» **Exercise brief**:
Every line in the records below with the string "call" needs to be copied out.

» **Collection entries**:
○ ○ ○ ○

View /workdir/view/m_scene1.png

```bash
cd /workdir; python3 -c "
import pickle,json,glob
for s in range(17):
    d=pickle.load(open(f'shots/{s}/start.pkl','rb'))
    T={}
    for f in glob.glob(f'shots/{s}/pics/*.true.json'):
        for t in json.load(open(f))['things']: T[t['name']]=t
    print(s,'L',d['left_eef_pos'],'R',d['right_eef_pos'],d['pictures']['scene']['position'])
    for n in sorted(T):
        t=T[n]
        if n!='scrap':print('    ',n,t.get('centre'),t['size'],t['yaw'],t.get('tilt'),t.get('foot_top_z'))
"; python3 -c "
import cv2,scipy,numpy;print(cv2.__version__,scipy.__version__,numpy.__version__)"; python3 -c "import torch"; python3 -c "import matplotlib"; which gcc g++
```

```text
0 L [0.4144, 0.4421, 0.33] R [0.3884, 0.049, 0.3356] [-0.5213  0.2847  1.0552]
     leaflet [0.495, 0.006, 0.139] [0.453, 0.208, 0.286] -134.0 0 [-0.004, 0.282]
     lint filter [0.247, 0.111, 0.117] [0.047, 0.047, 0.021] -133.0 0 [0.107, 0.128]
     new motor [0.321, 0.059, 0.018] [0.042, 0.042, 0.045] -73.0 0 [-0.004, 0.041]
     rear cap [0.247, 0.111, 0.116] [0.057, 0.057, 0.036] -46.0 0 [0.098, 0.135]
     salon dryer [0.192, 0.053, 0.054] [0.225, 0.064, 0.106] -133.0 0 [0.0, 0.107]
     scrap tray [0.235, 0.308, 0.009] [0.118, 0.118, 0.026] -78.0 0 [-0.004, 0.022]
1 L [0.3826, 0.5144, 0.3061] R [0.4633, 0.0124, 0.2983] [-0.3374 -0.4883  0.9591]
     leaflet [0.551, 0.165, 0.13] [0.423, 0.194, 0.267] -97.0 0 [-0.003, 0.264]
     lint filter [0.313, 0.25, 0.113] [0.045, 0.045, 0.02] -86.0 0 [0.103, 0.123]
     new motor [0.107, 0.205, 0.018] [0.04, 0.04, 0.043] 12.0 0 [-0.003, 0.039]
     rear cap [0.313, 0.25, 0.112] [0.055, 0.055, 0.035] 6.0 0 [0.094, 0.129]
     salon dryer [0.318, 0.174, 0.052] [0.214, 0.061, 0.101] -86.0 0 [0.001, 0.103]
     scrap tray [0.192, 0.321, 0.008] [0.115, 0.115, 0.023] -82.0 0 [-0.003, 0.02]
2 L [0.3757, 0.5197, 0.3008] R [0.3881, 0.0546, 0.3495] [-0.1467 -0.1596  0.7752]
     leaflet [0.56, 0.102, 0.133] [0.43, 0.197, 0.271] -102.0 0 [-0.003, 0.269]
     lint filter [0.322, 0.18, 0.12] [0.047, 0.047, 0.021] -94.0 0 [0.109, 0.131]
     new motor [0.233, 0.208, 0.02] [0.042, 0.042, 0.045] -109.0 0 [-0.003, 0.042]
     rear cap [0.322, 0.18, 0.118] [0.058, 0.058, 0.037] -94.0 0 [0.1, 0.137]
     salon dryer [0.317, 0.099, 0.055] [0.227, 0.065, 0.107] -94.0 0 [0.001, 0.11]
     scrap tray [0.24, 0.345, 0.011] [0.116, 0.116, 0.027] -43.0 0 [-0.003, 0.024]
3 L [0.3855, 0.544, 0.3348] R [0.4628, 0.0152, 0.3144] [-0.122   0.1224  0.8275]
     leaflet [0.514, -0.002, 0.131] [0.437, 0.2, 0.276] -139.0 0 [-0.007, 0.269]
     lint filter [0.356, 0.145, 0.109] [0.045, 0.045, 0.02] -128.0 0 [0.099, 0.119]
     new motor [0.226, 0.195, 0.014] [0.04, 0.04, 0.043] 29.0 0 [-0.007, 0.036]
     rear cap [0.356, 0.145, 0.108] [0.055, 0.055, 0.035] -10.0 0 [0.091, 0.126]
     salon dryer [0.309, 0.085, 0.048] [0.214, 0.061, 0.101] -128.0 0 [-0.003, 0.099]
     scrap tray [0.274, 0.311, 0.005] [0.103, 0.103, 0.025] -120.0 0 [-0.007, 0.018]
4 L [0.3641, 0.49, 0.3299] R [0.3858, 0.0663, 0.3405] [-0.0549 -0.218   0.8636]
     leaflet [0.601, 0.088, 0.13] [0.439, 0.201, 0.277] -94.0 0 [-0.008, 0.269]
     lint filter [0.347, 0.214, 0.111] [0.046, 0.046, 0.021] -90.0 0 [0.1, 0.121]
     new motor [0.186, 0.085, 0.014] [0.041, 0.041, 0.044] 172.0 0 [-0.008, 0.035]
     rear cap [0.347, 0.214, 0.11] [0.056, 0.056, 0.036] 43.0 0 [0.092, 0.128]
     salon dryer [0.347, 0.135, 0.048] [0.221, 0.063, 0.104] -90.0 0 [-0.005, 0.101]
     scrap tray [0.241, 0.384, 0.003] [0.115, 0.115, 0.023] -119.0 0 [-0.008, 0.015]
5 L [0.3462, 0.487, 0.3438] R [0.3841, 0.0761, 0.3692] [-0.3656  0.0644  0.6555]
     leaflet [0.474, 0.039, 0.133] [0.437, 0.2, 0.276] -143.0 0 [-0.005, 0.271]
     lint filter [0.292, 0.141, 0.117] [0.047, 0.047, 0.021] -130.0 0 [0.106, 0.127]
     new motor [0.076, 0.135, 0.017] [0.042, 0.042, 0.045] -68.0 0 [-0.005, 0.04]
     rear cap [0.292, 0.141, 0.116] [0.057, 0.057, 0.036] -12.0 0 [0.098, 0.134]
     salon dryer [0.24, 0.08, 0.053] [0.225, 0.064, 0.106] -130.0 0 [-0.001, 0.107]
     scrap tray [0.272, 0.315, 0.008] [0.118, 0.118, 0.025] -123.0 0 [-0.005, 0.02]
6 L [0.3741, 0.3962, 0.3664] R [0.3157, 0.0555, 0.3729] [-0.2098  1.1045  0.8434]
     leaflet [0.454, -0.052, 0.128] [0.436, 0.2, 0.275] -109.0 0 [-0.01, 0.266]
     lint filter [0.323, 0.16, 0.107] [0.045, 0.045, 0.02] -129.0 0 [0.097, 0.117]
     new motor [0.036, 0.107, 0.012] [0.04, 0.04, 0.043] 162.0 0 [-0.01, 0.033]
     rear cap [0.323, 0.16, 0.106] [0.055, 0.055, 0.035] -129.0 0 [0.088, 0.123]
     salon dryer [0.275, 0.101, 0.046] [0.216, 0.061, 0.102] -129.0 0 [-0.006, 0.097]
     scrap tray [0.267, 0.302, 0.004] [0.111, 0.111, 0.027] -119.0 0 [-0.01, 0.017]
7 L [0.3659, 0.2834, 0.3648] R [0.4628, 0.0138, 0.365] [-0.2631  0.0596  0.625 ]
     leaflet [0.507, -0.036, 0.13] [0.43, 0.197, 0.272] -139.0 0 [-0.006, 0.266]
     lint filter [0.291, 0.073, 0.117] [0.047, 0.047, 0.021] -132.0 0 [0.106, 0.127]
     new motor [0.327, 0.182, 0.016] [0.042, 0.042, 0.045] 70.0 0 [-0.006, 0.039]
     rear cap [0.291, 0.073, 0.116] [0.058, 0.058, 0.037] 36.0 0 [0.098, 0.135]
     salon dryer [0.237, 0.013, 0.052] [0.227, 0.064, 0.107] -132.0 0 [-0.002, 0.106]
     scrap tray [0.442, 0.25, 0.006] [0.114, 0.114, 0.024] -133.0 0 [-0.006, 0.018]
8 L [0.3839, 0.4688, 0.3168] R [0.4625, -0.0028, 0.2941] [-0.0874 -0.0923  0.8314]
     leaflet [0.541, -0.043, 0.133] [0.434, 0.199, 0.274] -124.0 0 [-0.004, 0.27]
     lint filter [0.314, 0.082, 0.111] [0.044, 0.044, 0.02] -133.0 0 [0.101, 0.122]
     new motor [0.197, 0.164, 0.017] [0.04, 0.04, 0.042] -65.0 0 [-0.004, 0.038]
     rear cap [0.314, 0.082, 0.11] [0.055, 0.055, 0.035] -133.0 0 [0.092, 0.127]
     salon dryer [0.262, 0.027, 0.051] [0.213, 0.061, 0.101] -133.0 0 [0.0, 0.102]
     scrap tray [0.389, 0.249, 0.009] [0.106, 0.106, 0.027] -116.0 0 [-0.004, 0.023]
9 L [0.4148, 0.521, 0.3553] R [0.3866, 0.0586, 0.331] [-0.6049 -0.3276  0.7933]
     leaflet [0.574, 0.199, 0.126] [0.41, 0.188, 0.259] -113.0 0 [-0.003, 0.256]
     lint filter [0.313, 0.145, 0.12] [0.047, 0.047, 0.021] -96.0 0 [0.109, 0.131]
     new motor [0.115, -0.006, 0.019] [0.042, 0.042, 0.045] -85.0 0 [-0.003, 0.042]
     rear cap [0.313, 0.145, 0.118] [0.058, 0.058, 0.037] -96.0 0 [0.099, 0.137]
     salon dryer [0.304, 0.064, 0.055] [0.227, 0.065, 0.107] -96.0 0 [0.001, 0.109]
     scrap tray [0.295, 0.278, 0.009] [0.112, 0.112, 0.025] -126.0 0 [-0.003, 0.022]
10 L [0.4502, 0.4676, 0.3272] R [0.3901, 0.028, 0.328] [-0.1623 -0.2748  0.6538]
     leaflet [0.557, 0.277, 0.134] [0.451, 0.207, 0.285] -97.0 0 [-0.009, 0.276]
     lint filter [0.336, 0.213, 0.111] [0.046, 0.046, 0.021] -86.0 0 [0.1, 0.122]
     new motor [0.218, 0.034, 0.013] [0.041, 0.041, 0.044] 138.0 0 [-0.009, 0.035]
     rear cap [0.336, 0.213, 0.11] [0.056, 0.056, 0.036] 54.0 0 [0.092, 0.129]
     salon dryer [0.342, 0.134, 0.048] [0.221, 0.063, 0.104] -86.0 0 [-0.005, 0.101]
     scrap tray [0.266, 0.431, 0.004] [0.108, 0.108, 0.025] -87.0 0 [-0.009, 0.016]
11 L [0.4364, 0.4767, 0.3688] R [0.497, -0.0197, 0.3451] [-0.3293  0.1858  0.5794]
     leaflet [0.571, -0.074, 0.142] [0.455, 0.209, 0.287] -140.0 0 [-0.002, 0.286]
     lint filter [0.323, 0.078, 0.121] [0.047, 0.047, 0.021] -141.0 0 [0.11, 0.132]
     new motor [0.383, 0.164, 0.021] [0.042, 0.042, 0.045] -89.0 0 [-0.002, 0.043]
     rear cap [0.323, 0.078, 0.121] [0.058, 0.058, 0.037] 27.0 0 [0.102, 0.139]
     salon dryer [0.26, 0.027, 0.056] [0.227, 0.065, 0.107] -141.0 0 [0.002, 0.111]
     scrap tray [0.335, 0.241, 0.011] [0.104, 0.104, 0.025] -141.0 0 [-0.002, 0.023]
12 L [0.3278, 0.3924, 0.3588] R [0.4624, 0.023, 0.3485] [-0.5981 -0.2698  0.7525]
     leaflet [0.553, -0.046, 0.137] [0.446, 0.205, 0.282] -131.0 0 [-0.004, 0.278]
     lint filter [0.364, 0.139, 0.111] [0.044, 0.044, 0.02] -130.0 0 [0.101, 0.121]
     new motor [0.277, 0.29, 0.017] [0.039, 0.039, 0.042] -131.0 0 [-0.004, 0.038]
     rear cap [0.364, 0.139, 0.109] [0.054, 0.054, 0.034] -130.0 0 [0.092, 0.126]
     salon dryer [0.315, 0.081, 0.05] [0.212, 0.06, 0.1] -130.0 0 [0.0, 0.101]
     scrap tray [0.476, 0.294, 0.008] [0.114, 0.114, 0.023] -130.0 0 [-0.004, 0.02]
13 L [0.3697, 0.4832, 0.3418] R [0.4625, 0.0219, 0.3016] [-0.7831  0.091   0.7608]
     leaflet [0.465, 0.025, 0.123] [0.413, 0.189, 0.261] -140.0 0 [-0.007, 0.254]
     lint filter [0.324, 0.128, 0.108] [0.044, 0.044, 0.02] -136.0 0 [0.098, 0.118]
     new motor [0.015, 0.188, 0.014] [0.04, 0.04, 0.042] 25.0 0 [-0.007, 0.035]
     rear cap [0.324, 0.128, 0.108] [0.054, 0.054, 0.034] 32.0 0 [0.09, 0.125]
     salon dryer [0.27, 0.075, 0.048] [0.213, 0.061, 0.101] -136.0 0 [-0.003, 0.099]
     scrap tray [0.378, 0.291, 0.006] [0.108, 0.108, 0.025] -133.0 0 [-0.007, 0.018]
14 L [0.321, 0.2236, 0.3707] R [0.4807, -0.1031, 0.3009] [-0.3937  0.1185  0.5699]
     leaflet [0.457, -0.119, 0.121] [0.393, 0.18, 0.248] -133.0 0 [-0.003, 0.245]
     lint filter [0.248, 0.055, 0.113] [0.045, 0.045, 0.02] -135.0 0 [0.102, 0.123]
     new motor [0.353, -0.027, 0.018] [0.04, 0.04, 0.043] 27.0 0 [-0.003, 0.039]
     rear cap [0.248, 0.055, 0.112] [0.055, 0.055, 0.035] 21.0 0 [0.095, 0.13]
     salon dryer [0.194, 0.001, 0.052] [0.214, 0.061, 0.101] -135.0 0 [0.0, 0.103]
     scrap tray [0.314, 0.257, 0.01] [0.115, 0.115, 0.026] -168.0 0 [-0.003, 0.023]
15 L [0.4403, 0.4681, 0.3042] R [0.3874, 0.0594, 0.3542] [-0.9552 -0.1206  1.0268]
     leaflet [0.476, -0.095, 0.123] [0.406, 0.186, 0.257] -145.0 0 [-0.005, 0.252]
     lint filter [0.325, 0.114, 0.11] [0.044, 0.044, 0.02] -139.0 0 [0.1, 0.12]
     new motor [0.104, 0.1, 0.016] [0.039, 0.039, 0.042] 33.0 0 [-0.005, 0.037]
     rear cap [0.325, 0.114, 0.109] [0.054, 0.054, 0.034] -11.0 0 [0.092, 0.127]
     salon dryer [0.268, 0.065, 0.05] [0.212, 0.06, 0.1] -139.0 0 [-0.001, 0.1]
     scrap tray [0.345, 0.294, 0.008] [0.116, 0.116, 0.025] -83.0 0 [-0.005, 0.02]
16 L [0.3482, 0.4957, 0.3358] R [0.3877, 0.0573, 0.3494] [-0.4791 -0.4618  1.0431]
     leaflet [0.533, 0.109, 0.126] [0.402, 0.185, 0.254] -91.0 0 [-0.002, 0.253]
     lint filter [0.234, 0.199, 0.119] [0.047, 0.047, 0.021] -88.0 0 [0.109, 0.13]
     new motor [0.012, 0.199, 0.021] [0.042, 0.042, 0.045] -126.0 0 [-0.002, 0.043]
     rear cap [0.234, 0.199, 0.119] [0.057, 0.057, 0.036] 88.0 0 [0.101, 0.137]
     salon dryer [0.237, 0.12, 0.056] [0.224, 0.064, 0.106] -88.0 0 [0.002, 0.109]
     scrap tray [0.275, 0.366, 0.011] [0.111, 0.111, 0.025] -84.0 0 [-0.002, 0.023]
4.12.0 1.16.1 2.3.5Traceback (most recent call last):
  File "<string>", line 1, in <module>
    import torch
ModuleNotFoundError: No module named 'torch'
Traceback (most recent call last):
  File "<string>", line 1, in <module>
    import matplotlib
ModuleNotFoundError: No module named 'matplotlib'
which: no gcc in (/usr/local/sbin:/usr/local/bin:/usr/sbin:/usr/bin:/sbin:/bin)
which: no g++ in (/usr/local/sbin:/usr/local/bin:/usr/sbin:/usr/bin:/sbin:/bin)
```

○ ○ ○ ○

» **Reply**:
4.12.0 1.16.1 2.3.5Traceback (most recent call last):
Traceback (most recent call last):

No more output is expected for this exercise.